Professor John Rappaport at the University of Chicago Law School has studied this, and he says they can. The following is an edited transcript of his conversation with “Marketplace Morning Report” host David Brancaccio.

David Brancaccio: So liability insurance that municipalities take out can be a force for social change?

John Rappaport: It can. When an insurance company writes coverage for police liability, the insurance company puts itself in a position where it improves its bottom line to reduce police misconduct. So just as your property insurer wants to make sure that your building doesn’t burn down, a police liability insurer wants to make sure that the police department it’s insuring doesn’t do things that trigger liability.

Brancaccio: So there is some engagement on the part of the insurance company? It’s not just like, at the end of the term of the policy, we’ll renew you or we won’t? There’s back and forth.

Rappaport: There is. I mean, it varies across insurers. In general, there is engagement. You see the insurance companies participating in the training and education of officers. You see them auditing police departments by actually sending adjusters out to go visit the department. So there are various ways that the insurance companies have for working with the departments they insure to try to reduce the risk.

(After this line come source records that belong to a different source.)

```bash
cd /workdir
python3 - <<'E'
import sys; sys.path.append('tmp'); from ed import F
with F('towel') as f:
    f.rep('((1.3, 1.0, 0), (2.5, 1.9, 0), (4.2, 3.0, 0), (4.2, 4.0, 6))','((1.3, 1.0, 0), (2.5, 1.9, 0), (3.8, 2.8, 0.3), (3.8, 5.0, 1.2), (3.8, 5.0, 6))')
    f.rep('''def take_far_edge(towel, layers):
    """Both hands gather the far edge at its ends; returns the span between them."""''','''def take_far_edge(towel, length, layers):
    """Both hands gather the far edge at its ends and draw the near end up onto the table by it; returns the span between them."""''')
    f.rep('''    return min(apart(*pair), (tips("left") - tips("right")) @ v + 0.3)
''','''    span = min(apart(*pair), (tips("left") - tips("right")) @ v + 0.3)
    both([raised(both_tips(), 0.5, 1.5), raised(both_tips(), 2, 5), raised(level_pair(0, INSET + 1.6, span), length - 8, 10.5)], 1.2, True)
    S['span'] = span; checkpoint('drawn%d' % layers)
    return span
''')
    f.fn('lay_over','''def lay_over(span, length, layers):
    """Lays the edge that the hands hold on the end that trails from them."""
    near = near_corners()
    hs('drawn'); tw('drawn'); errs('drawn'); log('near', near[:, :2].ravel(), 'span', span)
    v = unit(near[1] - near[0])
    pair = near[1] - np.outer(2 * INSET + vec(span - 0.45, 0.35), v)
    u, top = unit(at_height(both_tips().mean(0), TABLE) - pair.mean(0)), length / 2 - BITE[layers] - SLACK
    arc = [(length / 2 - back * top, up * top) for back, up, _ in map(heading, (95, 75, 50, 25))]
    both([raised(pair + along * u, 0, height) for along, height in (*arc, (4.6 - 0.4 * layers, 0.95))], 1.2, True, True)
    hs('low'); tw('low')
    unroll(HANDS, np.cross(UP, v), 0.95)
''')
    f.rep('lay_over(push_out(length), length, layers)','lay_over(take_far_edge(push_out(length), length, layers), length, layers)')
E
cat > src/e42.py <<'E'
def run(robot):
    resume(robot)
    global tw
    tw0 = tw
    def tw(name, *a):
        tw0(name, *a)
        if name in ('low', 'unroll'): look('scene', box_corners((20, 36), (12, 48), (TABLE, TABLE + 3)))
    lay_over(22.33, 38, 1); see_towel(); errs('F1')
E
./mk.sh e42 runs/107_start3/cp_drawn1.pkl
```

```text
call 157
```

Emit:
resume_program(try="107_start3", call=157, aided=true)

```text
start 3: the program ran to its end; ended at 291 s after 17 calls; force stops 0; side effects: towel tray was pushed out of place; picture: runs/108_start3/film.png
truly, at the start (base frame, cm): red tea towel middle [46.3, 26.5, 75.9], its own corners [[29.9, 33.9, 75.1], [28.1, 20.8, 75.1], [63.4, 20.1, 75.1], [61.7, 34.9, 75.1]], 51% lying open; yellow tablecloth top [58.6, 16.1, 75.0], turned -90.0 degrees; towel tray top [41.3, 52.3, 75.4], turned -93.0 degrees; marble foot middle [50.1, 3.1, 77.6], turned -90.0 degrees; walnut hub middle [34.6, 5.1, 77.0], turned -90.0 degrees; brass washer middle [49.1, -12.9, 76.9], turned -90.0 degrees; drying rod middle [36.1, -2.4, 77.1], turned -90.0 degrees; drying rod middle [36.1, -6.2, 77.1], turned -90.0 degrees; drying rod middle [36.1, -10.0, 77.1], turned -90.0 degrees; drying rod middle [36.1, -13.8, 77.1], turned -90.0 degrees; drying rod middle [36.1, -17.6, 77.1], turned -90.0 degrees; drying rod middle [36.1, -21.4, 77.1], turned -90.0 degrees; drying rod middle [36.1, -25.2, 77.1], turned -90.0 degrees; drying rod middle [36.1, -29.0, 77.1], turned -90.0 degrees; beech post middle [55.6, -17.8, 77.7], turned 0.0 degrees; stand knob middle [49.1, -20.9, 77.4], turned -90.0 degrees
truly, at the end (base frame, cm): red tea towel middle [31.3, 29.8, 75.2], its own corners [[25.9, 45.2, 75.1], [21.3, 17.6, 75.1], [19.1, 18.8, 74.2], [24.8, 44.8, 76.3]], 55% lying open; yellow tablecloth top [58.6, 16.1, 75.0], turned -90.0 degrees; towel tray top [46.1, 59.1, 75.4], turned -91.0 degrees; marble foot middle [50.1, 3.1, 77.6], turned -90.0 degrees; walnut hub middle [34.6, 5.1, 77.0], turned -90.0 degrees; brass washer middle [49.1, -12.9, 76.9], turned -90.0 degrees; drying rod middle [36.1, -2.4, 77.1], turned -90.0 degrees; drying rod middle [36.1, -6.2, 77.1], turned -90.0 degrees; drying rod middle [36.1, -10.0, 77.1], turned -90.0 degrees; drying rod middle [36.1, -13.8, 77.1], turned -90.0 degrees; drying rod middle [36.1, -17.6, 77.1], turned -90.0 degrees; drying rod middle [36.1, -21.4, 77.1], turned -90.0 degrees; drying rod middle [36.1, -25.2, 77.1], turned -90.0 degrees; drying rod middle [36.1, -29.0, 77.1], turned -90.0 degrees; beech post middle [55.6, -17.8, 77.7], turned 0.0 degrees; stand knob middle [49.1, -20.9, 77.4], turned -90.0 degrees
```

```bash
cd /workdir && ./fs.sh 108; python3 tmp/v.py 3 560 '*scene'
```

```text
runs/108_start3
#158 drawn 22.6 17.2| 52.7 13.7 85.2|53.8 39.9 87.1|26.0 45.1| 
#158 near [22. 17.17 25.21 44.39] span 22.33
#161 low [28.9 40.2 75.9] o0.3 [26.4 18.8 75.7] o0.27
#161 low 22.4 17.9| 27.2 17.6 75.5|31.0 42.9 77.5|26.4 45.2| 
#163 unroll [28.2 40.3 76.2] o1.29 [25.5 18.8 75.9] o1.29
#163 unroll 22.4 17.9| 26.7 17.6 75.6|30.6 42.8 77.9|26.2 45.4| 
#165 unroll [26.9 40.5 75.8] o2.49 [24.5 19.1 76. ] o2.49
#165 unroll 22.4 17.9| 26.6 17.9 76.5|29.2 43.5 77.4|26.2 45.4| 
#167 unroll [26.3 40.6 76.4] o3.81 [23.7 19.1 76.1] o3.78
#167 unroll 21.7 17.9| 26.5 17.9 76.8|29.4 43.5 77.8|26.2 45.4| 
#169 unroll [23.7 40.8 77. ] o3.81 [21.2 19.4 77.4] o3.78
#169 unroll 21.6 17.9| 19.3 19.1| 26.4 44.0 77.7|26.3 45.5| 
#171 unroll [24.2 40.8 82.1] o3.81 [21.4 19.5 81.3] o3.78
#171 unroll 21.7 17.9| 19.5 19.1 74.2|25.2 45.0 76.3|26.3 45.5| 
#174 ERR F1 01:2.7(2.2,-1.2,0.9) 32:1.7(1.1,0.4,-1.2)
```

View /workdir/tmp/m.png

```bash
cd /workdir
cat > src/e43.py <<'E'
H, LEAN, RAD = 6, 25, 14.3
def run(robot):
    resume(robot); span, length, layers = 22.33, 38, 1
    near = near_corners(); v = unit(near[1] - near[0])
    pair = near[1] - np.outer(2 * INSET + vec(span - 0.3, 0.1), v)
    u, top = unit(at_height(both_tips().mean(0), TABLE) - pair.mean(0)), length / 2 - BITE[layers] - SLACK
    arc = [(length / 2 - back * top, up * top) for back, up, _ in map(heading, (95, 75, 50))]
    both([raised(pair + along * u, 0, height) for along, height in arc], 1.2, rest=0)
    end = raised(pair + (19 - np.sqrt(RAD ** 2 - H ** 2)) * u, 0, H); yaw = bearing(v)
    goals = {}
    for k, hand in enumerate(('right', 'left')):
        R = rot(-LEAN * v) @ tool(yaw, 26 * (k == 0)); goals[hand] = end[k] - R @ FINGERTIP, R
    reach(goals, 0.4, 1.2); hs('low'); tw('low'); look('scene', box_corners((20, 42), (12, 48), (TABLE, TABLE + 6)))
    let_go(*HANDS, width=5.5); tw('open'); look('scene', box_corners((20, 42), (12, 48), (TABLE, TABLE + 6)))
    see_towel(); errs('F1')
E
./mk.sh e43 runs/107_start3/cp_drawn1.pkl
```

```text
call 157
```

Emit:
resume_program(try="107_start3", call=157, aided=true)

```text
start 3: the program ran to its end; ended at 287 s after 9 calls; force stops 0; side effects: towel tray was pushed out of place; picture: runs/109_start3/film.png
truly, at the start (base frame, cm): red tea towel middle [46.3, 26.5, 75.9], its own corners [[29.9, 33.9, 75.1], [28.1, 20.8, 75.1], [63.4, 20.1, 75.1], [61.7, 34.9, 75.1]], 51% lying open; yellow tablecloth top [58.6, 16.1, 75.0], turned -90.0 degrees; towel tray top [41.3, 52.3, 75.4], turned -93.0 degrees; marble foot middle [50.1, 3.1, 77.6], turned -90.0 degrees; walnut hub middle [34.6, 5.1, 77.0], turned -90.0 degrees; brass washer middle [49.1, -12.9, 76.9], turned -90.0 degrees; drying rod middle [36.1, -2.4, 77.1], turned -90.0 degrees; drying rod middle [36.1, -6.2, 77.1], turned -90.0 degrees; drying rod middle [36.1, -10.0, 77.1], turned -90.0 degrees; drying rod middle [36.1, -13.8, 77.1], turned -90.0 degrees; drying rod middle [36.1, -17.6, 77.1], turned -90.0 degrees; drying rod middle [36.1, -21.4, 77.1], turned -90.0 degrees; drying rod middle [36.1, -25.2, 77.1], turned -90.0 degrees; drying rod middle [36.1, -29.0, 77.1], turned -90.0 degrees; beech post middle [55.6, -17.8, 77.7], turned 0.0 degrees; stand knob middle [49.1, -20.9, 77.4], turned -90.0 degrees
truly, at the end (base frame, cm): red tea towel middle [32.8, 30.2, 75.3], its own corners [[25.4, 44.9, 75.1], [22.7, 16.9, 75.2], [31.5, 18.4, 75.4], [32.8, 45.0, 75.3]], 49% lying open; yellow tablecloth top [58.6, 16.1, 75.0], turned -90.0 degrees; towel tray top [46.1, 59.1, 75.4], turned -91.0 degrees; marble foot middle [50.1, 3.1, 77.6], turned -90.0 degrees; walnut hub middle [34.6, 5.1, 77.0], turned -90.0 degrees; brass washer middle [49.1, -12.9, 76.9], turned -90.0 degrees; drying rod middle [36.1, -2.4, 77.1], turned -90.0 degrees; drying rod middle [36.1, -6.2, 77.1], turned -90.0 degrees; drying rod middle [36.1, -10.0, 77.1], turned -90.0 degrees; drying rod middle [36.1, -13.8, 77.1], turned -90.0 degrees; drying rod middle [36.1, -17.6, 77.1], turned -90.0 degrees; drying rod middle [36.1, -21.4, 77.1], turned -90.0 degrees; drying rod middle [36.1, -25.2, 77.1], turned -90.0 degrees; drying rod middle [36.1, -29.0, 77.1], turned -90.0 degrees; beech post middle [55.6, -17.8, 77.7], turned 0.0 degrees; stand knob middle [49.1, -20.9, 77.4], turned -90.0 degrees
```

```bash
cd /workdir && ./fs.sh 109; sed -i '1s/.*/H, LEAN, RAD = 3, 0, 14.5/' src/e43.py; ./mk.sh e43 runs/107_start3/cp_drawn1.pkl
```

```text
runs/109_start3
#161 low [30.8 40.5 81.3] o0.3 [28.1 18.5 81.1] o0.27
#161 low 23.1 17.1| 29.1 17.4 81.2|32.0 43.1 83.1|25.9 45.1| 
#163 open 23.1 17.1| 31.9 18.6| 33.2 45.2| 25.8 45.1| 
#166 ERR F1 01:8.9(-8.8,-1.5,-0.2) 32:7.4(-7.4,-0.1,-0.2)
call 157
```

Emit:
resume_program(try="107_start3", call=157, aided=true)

Brancaccio: Probably makes some people nervous, the idea that this perhaps faceless corporation is having such an important role in public policy.

Rappaport: Yeah, I understand. And there’s a downside here. I mean, I want to emphasize: If insurance companies are not doing a good job at trying to manage the risk, they could actually be making things worse. This is the idea of moral hazard, right? When you get insurance coverage, you drive a little bit less carefully. Do you have to follow up with the kinds of loss prevention or risk management, and only then is there a possibility that you could be actually making things better?